We’re thinking about the recent Abigail Alliance case again. As readers of this blog know, the en banc D.C. Circuit held on August 7 that terminally ill patients do not have a constitutional right to take unapproved drugs in the hope of a cure.
We did a short post on that topic, which the Volokh Conspiracy picked up, which prompted our rejoinder, which led to yet more commentary at Volokh. (And all that in just two days. Is the web cool, or what?)
Here’s where we settled.
Our concern was that terminally ill patients who are permitted to take unapproved drugs must get the drugs from somewhere. The only place to get the drugs is from the people who have them – the pharmaceutical companies. Terminally ill patients will thus predictably turn handstands to try to force pharmaceutical companies to provide those drugs. And the emotional appeal of lawsuits filed to obtain access to those drugs will be truly compelling. Plaintiffs will be telling judges that they are terminally ill and have no hope for survival unless they are permitted to take an experimental drug. In that context, shouldn’t the drug manufacturer provide the drug, so the patient can have a chance to live?
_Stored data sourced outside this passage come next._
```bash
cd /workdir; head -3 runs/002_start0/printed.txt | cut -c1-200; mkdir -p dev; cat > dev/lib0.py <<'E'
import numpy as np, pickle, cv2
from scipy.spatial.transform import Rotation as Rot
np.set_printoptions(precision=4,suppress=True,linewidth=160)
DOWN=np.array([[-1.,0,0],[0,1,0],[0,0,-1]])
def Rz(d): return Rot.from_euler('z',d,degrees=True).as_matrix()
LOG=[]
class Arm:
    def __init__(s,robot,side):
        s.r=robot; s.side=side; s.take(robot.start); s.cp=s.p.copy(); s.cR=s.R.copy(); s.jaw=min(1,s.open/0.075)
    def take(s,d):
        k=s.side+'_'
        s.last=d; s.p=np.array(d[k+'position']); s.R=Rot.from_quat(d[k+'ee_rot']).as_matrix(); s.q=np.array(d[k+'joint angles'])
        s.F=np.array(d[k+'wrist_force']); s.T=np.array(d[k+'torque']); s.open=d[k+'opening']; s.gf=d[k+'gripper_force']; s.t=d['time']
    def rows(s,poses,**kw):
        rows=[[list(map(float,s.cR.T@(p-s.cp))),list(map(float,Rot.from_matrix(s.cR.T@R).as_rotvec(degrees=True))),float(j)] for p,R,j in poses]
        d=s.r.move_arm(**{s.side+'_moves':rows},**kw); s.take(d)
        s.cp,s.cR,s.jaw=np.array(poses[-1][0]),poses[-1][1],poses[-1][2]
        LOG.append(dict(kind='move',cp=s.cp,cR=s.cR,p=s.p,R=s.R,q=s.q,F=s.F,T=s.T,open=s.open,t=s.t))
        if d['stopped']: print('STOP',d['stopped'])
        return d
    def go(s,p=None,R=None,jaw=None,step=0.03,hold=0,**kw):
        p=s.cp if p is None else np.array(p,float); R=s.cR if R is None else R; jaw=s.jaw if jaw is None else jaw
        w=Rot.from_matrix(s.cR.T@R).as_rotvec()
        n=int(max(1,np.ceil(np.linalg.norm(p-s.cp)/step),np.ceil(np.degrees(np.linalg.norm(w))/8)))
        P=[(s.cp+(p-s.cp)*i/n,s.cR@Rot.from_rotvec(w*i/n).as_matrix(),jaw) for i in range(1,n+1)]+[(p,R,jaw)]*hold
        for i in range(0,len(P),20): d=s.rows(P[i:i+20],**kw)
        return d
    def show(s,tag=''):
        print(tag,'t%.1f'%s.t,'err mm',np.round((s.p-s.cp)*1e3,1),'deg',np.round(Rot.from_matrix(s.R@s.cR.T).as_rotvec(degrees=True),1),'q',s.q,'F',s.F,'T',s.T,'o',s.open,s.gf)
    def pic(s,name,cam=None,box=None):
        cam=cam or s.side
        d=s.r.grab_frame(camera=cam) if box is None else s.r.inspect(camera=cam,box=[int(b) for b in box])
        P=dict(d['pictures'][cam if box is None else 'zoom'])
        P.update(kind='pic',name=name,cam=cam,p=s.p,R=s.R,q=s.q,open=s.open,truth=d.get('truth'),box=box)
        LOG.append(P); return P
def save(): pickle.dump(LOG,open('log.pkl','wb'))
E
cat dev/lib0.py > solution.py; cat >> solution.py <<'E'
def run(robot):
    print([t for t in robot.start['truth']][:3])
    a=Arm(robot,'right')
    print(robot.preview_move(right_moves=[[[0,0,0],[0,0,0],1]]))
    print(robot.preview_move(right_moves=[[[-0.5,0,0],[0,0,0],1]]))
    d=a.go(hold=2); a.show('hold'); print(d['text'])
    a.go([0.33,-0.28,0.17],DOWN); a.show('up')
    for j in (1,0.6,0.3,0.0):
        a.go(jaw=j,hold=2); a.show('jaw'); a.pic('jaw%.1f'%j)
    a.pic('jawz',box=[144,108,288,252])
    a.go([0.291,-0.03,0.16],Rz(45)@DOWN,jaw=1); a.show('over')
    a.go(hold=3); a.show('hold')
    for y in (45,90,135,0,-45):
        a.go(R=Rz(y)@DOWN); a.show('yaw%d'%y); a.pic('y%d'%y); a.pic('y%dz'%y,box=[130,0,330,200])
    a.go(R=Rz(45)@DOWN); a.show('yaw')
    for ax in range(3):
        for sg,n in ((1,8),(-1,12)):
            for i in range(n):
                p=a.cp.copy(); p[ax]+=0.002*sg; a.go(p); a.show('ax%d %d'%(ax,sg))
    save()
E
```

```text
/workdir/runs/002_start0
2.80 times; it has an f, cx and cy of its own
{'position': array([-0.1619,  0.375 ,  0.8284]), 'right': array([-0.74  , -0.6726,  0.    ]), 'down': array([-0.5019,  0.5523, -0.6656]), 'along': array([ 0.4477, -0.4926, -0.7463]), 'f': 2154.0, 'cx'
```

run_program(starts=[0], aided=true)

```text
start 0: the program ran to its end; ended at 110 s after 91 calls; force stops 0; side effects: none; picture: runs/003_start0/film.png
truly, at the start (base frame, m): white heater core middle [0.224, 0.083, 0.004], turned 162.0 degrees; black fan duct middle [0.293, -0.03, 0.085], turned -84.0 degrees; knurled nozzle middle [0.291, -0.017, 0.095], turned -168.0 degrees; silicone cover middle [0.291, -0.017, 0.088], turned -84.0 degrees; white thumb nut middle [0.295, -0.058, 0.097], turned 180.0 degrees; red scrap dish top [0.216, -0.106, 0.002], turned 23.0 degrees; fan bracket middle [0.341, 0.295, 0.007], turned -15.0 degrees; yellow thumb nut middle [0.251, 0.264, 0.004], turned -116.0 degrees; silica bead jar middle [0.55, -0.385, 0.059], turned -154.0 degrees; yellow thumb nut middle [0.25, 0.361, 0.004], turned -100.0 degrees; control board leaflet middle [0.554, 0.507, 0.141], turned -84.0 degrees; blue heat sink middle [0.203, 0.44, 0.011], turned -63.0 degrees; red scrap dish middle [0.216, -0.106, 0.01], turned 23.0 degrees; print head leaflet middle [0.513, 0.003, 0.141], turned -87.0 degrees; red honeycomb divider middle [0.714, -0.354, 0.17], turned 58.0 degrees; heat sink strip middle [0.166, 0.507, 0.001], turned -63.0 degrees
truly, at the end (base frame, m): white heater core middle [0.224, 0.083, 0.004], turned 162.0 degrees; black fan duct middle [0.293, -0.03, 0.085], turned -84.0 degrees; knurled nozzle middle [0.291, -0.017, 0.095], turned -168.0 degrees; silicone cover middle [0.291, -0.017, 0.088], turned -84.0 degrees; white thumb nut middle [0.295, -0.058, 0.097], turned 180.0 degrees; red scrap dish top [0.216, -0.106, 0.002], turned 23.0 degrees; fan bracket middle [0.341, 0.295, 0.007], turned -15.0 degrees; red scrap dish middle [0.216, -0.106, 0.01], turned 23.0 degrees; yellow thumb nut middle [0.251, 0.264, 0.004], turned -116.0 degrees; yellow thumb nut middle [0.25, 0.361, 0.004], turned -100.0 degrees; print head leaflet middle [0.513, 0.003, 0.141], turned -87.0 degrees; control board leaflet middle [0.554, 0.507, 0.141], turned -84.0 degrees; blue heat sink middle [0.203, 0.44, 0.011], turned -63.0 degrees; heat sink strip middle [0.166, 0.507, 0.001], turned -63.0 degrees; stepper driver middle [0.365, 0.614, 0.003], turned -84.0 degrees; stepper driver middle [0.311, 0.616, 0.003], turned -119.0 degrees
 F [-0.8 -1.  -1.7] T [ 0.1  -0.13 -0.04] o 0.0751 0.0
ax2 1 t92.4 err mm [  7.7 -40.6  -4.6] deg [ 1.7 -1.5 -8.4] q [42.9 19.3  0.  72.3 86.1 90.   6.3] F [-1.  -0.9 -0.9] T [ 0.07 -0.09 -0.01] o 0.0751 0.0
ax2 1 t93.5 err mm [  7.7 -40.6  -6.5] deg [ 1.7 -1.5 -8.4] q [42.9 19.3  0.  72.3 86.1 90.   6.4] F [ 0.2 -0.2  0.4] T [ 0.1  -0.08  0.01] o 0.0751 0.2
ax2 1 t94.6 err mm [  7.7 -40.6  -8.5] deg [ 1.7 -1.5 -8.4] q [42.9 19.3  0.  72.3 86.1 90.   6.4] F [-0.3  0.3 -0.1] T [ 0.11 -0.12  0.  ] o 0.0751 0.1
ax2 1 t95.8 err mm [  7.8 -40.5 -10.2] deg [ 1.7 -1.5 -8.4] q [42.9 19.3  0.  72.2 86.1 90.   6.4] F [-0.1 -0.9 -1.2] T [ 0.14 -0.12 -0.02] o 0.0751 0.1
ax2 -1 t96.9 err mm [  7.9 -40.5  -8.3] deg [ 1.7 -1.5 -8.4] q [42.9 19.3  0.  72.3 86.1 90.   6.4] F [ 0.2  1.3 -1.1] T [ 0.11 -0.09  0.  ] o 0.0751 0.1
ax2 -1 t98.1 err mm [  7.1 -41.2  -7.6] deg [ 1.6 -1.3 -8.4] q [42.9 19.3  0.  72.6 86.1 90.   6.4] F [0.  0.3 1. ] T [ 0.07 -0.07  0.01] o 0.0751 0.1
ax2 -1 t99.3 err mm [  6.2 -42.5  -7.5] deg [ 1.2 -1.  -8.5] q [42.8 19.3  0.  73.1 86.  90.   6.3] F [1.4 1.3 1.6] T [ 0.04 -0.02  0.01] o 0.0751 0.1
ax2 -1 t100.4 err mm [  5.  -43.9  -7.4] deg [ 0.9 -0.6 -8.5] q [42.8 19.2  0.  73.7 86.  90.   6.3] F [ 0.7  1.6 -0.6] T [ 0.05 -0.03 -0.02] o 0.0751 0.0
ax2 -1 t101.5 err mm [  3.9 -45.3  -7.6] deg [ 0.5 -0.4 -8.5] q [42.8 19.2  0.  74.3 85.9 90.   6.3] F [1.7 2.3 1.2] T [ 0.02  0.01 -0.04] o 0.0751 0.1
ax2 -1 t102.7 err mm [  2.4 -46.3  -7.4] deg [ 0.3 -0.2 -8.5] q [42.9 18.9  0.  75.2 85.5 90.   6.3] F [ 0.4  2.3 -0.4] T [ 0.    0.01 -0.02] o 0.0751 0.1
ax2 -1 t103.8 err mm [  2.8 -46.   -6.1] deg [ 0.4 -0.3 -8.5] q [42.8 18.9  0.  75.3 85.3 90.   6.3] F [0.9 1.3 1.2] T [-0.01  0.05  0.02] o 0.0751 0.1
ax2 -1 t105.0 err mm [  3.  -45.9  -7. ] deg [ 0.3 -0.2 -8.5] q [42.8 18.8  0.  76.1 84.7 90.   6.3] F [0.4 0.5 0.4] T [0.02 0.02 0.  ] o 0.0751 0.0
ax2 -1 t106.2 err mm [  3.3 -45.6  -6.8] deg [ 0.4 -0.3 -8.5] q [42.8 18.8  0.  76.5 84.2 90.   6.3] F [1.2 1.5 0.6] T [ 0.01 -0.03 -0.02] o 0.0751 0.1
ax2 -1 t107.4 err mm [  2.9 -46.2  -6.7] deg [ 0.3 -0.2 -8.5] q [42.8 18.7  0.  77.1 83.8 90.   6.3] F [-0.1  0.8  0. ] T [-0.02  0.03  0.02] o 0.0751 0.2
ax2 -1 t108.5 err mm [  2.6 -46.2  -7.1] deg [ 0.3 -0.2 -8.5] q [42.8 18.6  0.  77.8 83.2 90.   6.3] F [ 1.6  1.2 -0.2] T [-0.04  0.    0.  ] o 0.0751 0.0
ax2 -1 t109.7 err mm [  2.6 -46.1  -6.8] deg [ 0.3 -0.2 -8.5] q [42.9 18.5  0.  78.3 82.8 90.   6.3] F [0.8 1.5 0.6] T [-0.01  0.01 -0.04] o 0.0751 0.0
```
The scholars at Volokh criticized our thinking in two ways. First, they insist that drug companies are not “state actors,” so no court would ever find that the fundamental constitutional right alleged in Abigail Alliance applies to them. As we said in our previous post, we’re far less sanguine about that than the academics are. The FDA regulates drug companies awfully closely, and judges will bend over backwards to find in favor of plaintiffs in the emotionally-charged situation we’ve just described. In that situation, we would not be surprised to find a judge (wrongly) ordering a company to provide an experimental drug.
But assume the scholars are right. If so, then drug companies are not state actors, and drug companies would never be subject to a constitutional obligation to provide drugs.
Here’s our question: If drug companies are not going to provide drugs to the patients, who the heck is?
The drug companies themselves would be crazy to provide these drugs. The companies would presumably have to provide the drugs free of charge. There’s no (economic) upside to providing the drugs. But there is a downside. The companies are forbidden to speak about the risks of unapproved drugs, so the companies could not protect themselves against “failure to warn” tort claims if they provided the drugs to patients.
Moreover, if terminally ill patients were permitted to ingest investigational drugs, the FDA would surely force manufacturers to track how those patients fared. The logistics and cost of that process would deter drug companies from providing drugs. And the results of those experiments – with most patients dying – might wrongly be used to delay approval of drugs or as purported ammunition for plaintiffs in later litigation.
One alternative would be for the drug companies not to produce the drugs themselves, but instead to license the drugs to other companies that could then sell them for experimental use.
But why? And to whom? Why would a licensee care to manufacture and sell drugs in a situation where it, too, would have no defense to resulting product liability lawsuits? And why would the licensee want to manufacture a drug either to give away free or sell for what would surely be no profit? There’s no incentive for licensees to act.
Moreover, the innovator drug company also has little incentive to grant the license. Just as plaintiffs sometimes join innovators in product liability lawsuits resulting from having ingested a generic version of a drug, a plaintiff who ingested an Abigail Alliance drug manufactured by a licensee might also choose to join the innovator as a defendant.
In the end, we just don’t get it. (No surprise there, right?) Assume the Abigail Alliance plaintiffs prevail and establish a constitutional right to ingest experimental drugs. Unless we’re missing something, almost no one would manufacture or sell those drugs, so the plaintiffs would have established the right to ingest drugs that will not be available anyway.
We have an awful lot of sympathy for the plaintiffs in Abigail Alliance and, as we’ve said before, we pass no judgment on the constitutional issues involved. But it does seem to us that, if you focus on the practicalities of the situation, the entire litigation is a tempest in a teapot. The plaintiffs may be fighting for a right that will ultimately have no practical effect at all.